The guest speaker and a university don, Prof SamEgwu, from the University of Jos, stated that restructuring is not an umbrella category for understanding all the challenges facing Nigeria today.
He added: “While it is important in the context of our distorted federalism in which states that are expected to be the nodal points of development have been reduced to political and fiscal appendages of the federal government, we need to situate it in the proper context.
“We need to review the long federal exclusive legislative list, we need to review allocation of tax powers to the various tiers of government, and we need to promote efficiency in the operation of our federal system to guarantee equity and progress for all.”
However, he pointed out that governance is a key missing link, and added that the failure of governance contributes to the numerous agitations.
He insisted: “It does not make sense, for instance, to give more powers and resources to states when governors resist legislative autonomy and deny the mutual checks and balance that enhance public accountability in a federal system.
“Why are the Arewa youths not tackling corruption and callous neglect of education by many northern governors? Why are the different militia groups not taking Niger Delta governors to the cleaners for not showing much for the 13% that comes from derivation, even though this is not what they deserve?
“You can extend the same question to other groups, including the painful reality that huge allocations given to local governments hardly makes impact in the lives of ordinary citizens.”
He also agreed that Nigerian federal system needs to be restructured, stressing that the on-going constitutional review exercise still provides a window despite the setback of the devolution of powers Bill.
He stated further: “Nigerians clamour for it because they believe it can address some of the key governance and development challenges. However, the working people of Nigeria must understand the limitations of restructuring which has remained essentially a platform of elite bargain and negotiations for power and resources.
“What Nigerian working people need is a state that is committed to their basic social welfare and progress; an electoral democracy that enforces the social contract with the citizens; the realization of true citizenship; and the promotion of people-centred development; and a strong state that intervenes to curb the excesses of the market; and a national state that provides a rallying point of identity to all regardless of ethnicity and religion; and above all, a social democratic order based on social justice, fairness and equity.”
President of NLC, Comrade Ayuba Wabba said the congress decided to convene this colloquium in response to recent developments in the polity, and the stringent and vocal calls for the restructuring of the nation.
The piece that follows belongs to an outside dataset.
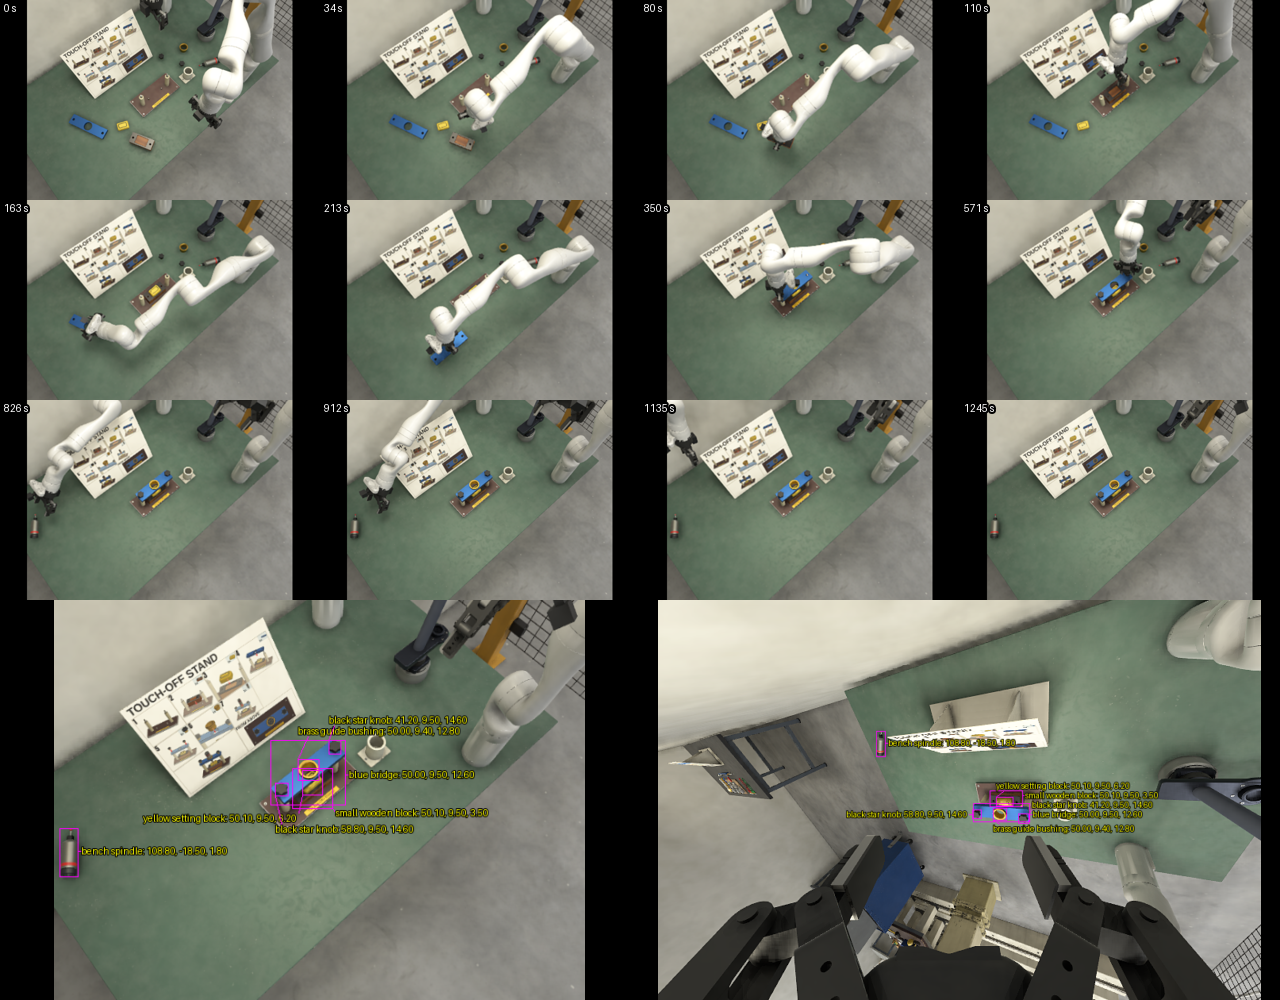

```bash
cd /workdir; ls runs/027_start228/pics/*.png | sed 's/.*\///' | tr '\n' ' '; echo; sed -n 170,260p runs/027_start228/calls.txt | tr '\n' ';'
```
“The discourse among the political elites in our country in the last few months has been so heated that suddenly many involved in this debate have thrown caution, decency and decorum to the winds, and threats and counter threats, all having grave consequences for our cooperate existence as a nation , have become the order of the day.” He said.
He added: “We in the Nigeria Labour Congress feel that posing our discourse along these and other critical areas of our nation’s inability to make progress over nearly six decades of independence would be more productive, and would also detox the toxic polemics around ethnicity, regionalism and religious affiliations of our people.”